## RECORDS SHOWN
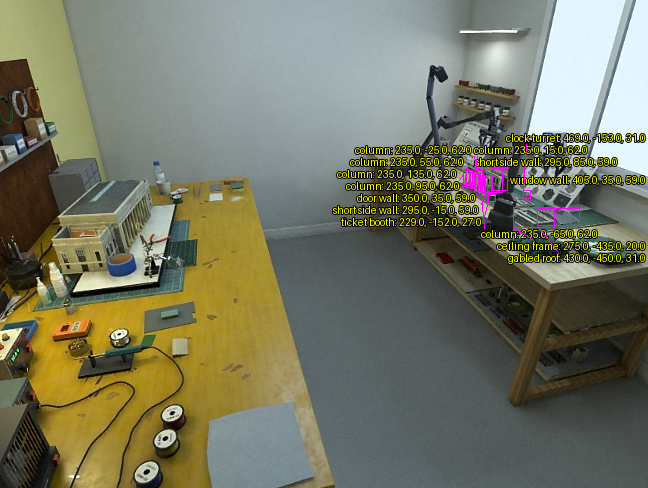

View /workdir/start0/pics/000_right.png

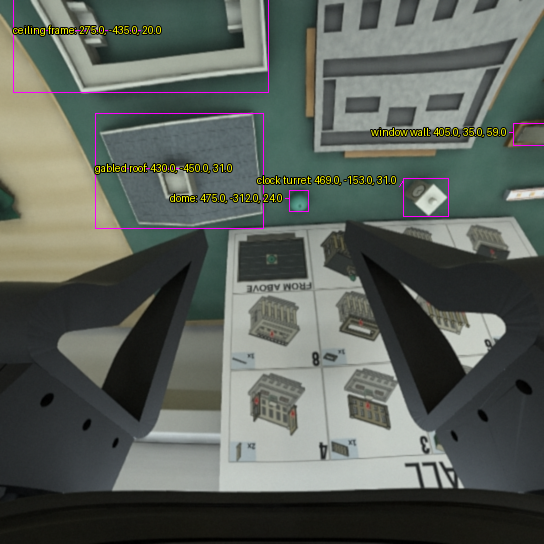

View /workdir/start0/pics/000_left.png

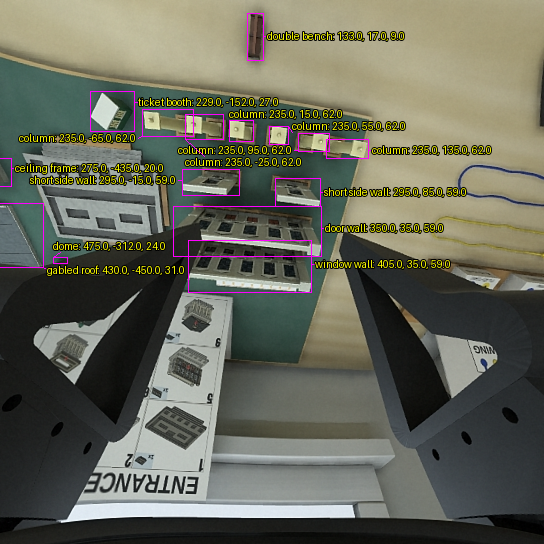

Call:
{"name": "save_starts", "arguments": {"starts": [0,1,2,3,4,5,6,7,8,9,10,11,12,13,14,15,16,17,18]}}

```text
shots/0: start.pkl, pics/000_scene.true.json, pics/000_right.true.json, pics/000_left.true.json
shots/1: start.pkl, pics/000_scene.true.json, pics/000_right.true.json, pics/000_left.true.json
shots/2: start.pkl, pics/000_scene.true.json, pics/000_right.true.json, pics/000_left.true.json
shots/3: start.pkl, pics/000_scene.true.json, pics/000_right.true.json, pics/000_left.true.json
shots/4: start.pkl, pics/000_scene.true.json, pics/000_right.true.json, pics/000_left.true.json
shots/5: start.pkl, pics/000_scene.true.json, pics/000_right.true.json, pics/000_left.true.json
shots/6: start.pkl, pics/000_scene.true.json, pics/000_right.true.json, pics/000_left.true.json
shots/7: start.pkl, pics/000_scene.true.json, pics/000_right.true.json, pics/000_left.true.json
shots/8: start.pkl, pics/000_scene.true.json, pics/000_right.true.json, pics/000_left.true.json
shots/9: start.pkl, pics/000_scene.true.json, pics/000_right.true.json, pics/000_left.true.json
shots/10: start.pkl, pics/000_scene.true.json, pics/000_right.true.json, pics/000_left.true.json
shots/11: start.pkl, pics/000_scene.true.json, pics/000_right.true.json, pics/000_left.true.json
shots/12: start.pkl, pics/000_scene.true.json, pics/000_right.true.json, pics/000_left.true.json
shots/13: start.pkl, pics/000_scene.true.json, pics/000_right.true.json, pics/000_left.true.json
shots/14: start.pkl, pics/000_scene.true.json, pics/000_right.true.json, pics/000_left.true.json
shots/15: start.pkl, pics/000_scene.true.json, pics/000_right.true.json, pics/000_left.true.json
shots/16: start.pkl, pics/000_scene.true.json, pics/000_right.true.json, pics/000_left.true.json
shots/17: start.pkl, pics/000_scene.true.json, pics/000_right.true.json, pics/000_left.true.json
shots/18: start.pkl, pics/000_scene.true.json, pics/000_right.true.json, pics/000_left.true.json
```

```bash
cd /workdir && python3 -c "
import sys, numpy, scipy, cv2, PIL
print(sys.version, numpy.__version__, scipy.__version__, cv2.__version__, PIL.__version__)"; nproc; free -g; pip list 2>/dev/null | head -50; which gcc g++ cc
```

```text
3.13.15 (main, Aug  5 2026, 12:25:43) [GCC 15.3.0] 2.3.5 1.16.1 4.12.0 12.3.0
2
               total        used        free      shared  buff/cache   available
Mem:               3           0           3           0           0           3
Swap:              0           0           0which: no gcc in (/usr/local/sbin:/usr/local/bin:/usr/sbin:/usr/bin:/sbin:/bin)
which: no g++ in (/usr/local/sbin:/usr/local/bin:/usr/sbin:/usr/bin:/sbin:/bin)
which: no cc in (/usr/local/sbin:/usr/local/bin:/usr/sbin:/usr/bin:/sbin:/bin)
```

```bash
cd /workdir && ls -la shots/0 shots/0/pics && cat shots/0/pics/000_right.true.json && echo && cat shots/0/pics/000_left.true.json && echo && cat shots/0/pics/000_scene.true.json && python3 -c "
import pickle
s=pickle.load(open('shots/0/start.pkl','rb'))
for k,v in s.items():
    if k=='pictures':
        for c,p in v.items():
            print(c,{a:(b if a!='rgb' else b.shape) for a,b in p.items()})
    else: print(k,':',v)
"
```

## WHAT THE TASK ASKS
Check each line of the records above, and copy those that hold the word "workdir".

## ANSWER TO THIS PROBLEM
View /workdir/start0/pics/000_right.png
View /workdir/start0/pics/000_left.png
cd /workdir && python3 -c "
cd /workdir && ls -la shots/0 shots/0/pics && cat shots/0/pics/000_right.true.json && echo && cat shots/0/pics/000_left.true.json && echo && cat shots/0/pics/000_scene.true.json && python3 -c "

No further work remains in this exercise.